The Touch of Death
Page 16
“Hi, Banister,” he said, with a pronounced American accent. He looked young, and in spite of the danger, seemed eager, confident. “How you doing up there with the great men?”
“I’m getting along,” Banister said, with an effort. “I haven’t broken anyone’s neck yet.”
“Keep on not breaking them,” the American said. “I’m Ray Morgue. Isn’t that a name to be proud of?” He grinned; but his smile quickly faded, an anxious look came in his eyes. “Banister, do you know where Mick is?”
“I—don’t.”
“He’s disappeared.”
“I’ve been here looking for him.”
“They told his wife that he had been moved to one of the other cities for special work,” the American said. “I don’t believe it. But—maybe you could find out.”
Banister told him what he thought.”I guess it could be,” Morgue said heavily. “Try to find out, Banister, it could be important. If Mick is coming back, we’ll wait for him. If he’s not coming back, we’ll have to make fresh plans. Can you tell us anything else?”
“No,” Banister said.
He could have told him about Anak’s hopes for a deal through Palfrey; but if this were a form of treachery it would be better if he kept that to himself.
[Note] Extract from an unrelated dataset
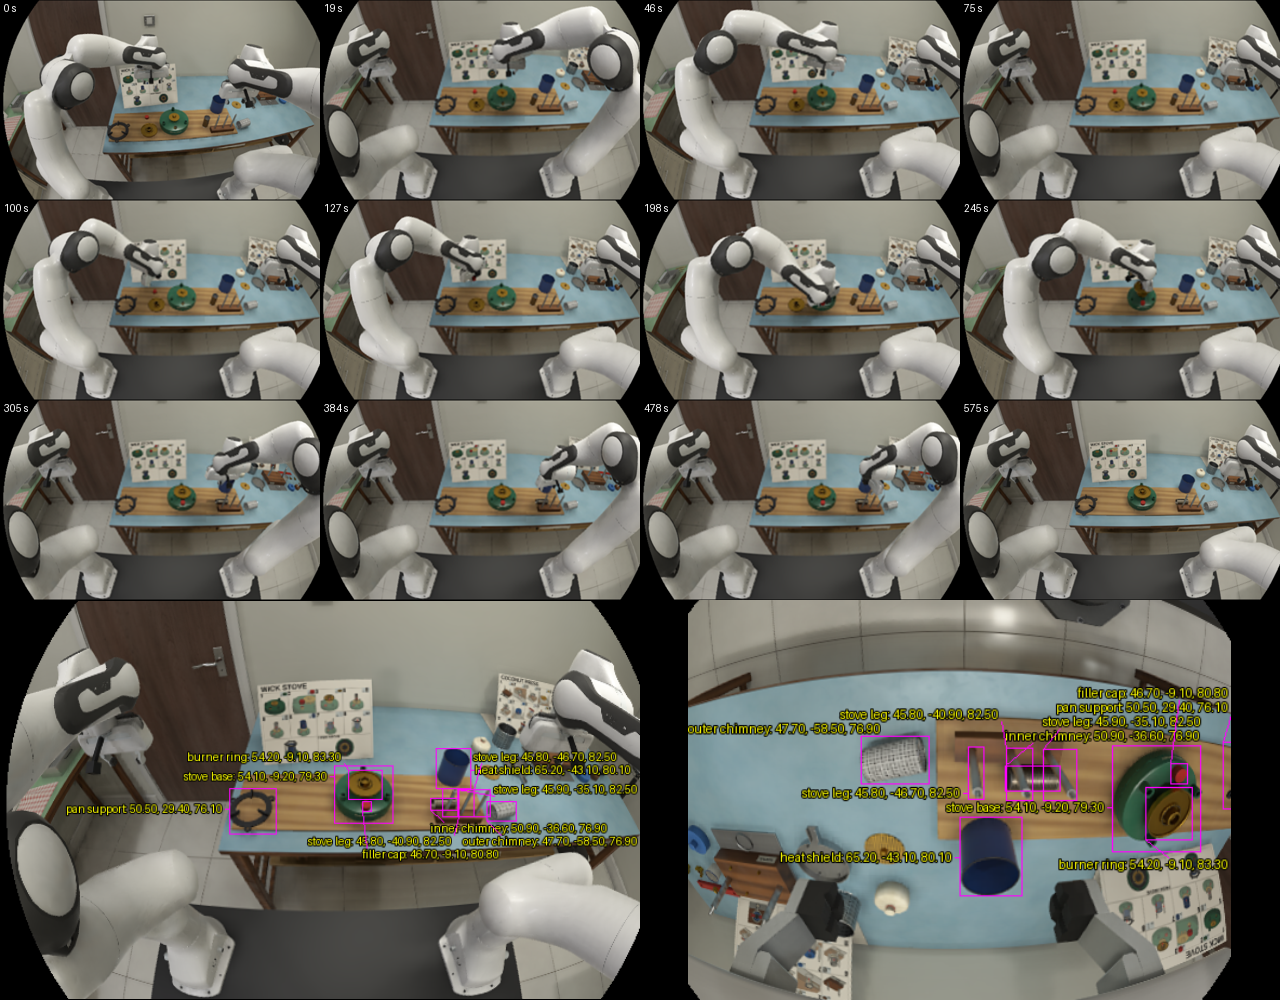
Morgue said: “Okay. It’s been nice knowing you! If you can find out what’s happened to Mick, let Doggett know.”
“How?”
“He’ll find a way to talk to you.”
“All right,” Banister said.
The young American ducked beneath the snow. There would be air-holes nearby, for him to breathe in as he made his way back to the chalet or to inside the mountain. One moment his eager, smiling face was there, the next there was just the silence and the snow and distant peaks with their awful grandeur.
Banister stood up.
Then he became aware of the drone of an aeroplane. As he made for the top of the run, he looked into the sky, and soon he saw the silver grey speck. It was coming nearer, but was very high; surely higher than it should have been if it were going to land.
Then he saw something dark fall from its belly.
Chapter 18
Banister stood quite still.
He was halfway between the outcrop and the chalet. A dozen or more people were near him. All turned and looked towards the aircraft. One man was within two yards, and Banister heard him muttering to himself, almost in supplication, as if frightened.
Everyone had stopped moving.
The aircraft sped on between the mountain peaks, a silver fish which appeared to go steadily and smoothly, not swaying from side to side. The black “thing” which had come from its belly was still a falling dark shape, but above it a parachute had mushroomed out, and the great silk envelope swayed gently in the wind, checking the fall of the man who came down.
Was it a man?
Banister’s jaws hurt because he was clenching his teeth so tightly; the palms of his hands were sore because of the same kind of pressure. He began to move forward. It was a man, there was no doubt about that; and soon he would be on the ground, buried in the snow that would break his fall. His chief danger was that he might strike a rock, but he seemed to be falling on to the ski-run.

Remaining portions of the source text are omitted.